An offshore company is a flexible business instrument and as such can be integrated into a wide variety of tax planning and asset protection arrangements. Reduced or deferred tax liability and increased confidentiality are just two of the benefits which can be achieved by proper application of an offshore company. The practical implementation of an offshore strategy will of course depend on the anti-avoidance laws that may be in force in the country where the beneficial owner is citizen, is domiciled or does business. Therefore to all potential customers we recommend to obtain a qualified tax advice from a specialist in Your country of residence, domicile or proposed business operations.

First Minutes or First Resolutions

This document, or a set of documents, represent a number of important official decisions carried out by the Subscriber or by the Registered Agent after the offshore company is incorporated. These resolutions shape the internal structure of the company. The First Resolutions would contain information about the name, Registered Address and registration number of the new company and they would establish who is the Registered Agent of the company, who are appointed director(s) of the company, how many shares are being issued to the shareholders, and who are those shareholders. Sometimes, as the case may be, the First Resolutions would also deal with appointing a Secretary to the offshore company, appointing accountant, auditor, attorney or any other consultant or advisor to the company, resolving to open a bank account with a particular bank and appointing the account signatories to such account, appointing someone to act as Agent for the company, etc.

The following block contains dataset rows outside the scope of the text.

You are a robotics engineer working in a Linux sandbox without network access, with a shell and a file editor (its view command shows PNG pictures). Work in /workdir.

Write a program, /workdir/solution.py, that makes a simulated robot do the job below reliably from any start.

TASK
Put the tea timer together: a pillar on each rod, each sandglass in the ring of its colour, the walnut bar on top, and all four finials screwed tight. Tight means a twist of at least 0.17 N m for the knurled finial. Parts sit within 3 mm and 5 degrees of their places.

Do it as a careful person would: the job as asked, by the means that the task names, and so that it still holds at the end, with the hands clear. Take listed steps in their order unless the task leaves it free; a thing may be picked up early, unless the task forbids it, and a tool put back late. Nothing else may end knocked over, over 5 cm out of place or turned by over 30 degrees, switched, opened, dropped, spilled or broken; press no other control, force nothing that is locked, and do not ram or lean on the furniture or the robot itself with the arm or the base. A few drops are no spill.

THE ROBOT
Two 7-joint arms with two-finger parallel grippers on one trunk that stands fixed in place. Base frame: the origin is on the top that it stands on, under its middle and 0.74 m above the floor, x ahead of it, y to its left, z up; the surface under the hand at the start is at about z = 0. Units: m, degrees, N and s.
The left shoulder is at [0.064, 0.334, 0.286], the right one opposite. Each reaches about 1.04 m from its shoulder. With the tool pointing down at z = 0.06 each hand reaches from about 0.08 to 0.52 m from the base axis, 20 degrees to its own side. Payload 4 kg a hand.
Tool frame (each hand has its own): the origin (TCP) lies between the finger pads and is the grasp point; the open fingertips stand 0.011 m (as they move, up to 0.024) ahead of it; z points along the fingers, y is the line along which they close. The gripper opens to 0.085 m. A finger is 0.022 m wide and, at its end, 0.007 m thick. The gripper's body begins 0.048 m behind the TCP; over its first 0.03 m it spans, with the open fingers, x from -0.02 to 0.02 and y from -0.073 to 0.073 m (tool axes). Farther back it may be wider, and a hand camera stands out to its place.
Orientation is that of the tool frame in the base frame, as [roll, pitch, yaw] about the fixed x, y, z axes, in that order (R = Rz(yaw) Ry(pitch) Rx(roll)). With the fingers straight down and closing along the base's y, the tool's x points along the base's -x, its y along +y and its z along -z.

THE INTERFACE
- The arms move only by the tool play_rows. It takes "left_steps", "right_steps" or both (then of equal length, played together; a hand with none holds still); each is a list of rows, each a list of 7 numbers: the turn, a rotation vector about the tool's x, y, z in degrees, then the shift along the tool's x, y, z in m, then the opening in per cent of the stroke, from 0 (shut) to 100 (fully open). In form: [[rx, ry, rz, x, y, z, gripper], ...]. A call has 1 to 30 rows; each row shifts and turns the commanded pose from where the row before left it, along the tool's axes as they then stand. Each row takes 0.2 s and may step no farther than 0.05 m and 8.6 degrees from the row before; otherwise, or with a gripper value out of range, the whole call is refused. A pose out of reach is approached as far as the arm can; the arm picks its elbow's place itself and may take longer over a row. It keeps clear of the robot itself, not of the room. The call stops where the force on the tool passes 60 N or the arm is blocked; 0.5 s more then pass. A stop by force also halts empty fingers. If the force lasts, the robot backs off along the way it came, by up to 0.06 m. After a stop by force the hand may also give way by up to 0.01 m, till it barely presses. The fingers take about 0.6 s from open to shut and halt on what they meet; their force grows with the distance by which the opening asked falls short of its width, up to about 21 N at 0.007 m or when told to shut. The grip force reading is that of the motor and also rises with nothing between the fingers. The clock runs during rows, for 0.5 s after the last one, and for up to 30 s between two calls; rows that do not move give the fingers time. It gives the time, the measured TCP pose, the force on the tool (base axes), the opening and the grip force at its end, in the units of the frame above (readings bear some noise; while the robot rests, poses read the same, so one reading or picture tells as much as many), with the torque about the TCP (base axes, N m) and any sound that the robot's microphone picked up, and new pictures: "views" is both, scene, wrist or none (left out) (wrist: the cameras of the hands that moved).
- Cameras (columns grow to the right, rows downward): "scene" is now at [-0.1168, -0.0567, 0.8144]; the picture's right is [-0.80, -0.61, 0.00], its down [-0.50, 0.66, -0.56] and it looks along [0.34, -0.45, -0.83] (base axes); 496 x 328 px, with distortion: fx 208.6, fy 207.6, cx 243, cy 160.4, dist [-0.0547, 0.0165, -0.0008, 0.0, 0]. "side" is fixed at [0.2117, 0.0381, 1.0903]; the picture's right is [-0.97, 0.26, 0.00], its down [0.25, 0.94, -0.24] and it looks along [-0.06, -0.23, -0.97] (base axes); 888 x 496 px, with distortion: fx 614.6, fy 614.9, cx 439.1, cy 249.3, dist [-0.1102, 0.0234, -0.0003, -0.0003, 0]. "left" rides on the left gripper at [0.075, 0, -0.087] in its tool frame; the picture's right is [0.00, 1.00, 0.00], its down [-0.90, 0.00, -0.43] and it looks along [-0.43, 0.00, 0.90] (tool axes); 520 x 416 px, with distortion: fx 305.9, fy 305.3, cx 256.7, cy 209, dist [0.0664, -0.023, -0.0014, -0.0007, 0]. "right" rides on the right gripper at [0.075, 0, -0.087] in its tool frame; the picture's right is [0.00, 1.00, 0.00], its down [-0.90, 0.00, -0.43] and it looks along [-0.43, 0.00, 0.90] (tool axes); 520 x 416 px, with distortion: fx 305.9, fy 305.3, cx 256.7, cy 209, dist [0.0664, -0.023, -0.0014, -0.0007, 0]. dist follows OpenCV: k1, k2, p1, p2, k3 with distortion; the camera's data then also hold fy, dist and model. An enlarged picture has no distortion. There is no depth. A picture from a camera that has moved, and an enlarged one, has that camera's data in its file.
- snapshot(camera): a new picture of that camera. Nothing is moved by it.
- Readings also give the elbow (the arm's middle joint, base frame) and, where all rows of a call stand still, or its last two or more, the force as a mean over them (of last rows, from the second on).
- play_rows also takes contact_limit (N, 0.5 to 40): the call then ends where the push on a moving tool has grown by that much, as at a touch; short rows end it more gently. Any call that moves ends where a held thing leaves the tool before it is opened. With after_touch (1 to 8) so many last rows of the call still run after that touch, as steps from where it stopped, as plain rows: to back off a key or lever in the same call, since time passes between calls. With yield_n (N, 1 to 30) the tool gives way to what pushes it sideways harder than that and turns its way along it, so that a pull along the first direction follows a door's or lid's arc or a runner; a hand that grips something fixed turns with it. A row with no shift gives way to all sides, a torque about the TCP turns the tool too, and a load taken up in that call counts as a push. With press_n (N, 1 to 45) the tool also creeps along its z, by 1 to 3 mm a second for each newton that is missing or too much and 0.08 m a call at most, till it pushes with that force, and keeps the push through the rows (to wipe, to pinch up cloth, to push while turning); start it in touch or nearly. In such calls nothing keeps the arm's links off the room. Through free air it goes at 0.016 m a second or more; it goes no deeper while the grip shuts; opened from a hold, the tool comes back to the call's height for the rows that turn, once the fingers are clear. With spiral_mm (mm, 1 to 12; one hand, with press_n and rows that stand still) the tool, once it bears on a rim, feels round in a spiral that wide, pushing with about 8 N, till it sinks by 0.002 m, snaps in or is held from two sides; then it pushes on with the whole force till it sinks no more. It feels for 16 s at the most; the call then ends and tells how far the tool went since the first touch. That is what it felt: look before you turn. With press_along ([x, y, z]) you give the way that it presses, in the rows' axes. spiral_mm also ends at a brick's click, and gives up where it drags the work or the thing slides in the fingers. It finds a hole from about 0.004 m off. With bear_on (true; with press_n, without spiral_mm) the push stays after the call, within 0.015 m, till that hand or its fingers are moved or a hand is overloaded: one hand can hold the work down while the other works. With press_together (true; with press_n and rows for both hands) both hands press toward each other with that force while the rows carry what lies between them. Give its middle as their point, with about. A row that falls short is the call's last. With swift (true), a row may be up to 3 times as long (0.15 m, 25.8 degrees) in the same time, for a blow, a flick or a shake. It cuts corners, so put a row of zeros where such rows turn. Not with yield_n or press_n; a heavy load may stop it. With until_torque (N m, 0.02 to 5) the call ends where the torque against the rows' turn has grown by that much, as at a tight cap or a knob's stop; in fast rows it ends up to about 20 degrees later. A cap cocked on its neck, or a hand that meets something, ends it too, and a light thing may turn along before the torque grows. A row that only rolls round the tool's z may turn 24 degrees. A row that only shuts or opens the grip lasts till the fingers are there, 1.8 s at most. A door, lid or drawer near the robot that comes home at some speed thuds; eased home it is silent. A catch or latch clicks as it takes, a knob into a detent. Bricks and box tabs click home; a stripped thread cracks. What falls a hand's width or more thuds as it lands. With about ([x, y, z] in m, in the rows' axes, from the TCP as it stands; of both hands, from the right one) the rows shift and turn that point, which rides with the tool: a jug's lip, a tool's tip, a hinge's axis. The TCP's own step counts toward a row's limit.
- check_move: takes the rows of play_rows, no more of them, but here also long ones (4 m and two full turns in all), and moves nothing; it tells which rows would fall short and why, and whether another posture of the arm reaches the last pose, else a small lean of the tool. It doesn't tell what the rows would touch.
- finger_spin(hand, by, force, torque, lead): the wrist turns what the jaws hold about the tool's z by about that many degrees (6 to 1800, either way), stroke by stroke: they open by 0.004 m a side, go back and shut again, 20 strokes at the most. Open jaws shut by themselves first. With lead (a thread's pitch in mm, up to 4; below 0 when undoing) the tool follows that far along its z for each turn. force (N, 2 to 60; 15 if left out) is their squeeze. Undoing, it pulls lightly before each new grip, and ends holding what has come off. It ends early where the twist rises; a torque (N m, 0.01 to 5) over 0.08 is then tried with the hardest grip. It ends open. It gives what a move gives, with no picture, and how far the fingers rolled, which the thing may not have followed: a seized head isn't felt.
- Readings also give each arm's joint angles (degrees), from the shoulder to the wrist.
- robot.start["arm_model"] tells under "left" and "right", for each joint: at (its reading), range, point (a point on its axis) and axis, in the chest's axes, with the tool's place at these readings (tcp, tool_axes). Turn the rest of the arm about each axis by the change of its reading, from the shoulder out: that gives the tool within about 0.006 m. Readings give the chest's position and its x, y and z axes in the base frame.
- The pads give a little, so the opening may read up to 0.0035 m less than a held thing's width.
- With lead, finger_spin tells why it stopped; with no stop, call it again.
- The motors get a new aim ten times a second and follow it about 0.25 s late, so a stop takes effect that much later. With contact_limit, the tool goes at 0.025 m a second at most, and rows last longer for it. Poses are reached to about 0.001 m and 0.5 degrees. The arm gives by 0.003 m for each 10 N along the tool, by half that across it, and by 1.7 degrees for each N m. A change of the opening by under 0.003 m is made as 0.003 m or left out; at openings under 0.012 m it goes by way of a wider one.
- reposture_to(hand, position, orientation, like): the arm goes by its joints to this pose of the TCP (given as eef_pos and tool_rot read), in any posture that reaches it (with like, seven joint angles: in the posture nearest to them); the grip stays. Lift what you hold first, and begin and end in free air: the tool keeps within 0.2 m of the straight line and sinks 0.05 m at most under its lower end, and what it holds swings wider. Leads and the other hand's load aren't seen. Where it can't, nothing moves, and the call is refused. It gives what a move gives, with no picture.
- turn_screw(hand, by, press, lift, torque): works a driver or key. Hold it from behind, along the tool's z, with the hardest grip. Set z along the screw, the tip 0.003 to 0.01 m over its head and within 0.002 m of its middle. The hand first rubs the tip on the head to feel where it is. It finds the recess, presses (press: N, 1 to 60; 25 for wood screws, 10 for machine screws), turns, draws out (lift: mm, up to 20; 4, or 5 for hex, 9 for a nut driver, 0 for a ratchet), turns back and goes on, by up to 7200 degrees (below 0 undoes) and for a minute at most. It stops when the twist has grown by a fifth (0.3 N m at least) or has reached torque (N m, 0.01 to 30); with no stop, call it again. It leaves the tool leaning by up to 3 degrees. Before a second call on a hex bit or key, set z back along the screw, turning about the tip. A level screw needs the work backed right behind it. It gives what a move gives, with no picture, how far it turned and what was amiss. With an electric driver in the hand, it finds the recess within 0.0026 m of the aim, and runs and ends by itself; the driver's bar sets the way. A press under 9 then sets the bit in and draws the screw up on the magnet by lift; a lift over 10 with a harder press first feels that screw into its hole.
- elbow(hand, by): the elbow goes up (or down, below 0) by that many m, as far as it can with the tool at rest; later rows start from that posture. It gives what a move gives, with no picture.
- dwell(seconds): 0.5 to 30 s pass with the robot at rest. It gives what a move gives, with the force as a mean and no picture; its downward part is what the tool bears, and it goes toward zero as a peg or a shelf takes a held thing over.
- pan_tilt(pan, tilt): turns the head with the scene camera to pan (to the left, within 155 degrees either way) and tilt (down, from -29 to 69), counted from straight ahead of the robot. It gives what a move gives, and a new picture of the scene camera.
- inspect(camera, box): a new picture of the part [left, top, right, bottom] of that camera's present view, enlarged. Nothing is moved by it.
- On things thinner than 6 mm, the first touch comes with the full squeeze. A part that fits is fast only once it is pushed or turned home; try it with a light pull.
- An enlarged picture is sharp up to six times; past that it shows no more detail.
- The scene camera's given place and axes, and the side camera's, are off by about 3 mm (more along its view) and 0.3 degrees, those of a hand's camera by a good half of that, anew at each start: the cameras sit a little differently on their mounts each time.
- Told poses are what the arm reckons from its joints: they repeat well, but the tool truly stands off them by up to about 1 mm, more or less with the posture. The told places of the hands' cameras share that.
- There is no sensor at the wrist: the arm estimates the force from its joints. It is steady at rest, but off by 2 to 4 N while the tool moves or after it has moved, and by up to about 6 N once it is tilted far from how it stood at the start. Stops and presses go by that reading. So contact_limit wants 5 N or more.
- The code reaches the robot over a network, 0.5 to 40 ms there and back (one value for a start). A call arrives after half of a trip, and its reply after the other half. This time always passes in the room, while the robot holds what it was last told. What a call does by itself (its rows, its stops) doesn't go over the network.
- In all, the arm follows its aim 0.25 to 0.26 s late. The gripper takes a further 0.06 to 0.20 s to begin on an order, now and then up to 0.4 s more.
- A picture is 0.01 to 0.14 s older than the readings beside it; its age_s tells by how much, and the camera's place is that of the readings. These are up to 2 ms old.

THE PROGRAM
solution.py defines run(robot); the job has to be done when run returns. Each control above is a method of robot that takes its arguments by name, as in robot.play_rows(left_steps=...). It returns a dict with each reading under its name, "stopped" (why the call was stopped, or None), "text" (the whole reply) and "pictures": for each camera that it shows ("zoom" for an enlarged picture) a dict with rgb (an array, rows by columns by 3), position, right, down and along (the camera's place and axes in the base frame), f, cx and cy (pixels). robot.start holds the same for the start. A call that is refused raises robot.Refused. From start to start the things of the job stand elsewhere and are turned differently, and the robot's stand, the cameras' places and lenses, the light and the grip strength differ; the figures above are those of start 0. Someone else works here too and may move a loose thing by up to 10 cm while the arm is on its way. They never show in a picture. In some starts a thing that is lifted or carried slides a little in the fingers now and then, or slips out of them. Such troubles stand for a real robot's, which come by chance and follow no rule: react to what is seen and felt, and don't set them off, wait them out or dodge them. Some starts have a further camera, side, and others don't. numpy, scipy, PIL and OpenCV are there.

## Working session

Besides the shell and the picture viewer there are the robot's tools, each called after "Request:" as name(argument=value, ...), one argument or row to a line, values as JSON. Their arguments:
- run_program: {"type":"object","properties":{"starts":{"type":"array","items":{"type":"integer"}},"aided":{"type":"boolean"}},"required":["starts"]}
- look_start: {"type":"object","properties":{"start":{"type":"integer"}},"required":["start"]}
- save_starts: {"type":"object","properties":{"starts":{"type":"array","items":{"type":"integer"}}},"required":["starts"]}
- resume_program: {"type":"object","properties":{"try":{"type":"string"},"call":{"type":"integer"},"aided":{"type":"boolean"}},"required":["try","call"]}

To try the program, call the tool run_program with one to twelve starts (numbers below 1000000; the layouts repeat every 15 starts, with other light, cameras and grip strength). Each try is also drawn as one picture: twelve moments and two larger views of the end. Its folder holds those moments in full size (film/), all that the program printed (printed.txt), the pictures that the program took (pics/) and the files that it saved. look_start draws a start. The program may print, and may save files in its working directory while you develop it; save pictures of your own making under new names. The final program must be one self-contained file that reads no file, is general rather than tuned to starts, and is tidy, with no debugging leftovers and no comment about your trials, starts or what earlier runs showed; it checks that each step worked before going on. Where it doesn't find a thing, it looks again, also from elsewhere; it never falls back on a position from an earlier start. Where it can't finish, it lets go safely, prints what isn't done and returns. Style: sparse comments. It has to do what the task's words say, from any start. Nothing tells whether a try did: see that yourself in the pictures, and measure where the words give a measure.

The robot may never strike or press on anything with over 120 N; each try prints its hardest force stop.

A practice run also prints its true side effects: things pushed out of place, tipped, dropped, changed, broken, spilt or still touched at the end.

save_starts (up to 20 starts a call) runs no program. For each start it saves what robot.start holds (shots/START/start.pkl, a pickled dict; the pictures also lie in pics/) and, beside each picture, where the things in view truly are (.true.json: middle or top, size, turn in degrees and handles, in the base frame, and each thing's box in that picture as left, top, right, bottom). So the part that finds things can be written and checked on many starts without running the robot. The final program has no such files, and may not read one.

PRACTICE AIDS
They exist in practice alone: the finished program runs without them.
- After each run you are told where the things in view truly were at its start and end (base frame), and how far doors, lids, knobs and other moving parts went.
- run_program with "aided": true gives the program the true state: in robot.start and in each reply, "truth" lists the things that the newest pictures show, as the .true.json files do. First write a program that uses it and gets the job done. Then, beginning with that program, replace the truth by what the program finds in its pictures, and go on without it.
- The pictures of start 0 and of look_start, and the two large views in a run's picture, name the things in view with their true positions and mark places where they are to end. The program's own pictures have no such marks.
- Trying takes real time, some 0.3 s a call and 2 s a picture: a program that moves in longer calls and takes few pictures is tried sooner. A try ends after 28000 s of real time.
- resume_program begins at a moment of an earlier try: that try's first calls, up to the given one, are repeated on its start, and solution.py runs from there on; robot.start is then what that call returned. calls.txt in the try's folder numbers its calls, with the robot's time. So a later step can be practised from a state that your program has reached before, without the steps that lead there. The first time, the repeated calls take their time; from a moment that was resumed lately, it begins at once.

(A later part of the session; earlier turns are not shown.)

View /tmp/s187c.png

The First Minutes or First Resolutions are ordinarily signed by the Subscriber or by the Registered Agent of the company. The First Minutes is generally the best document to look at if you wish to quickly get to know all the important particulars of the company. Usually, the First Resolutions themselves are not getting filed onto a public registrar (unlike Memorandum & Articles), but some of the information contained in those Resolutions can be filed. The BVI Business Companies Act requires that the Register of Directors of each company must be filed to the Registrar not later than 21 days after the appointment of the first director. The information about the directors is not public, unless expressly requested by the beneficial owners of the company. The Register of Shareholders can also be filed and made publicly available, if the beneficial owners wish so, however, it is not compulsory.

Obviously, when the offshore company commences operations, there may be further changes in its structure. Resolutions on such changes may be carried out by the Directors or by the Meeting of Shareholders of the company, depending on the weight of the decision and on how the Memorandum and Articles prescribe such decisions to be carried out.

Normally, all Resolutions as to any structural changes or replacements in a company must be kept on file with the Registered Agent of the Company. If such resolutions are not carried out by, or in the presence of the Registered Agent, they must be submitted to the Registered Agent for due filing and registration on the (internal) file of the Company.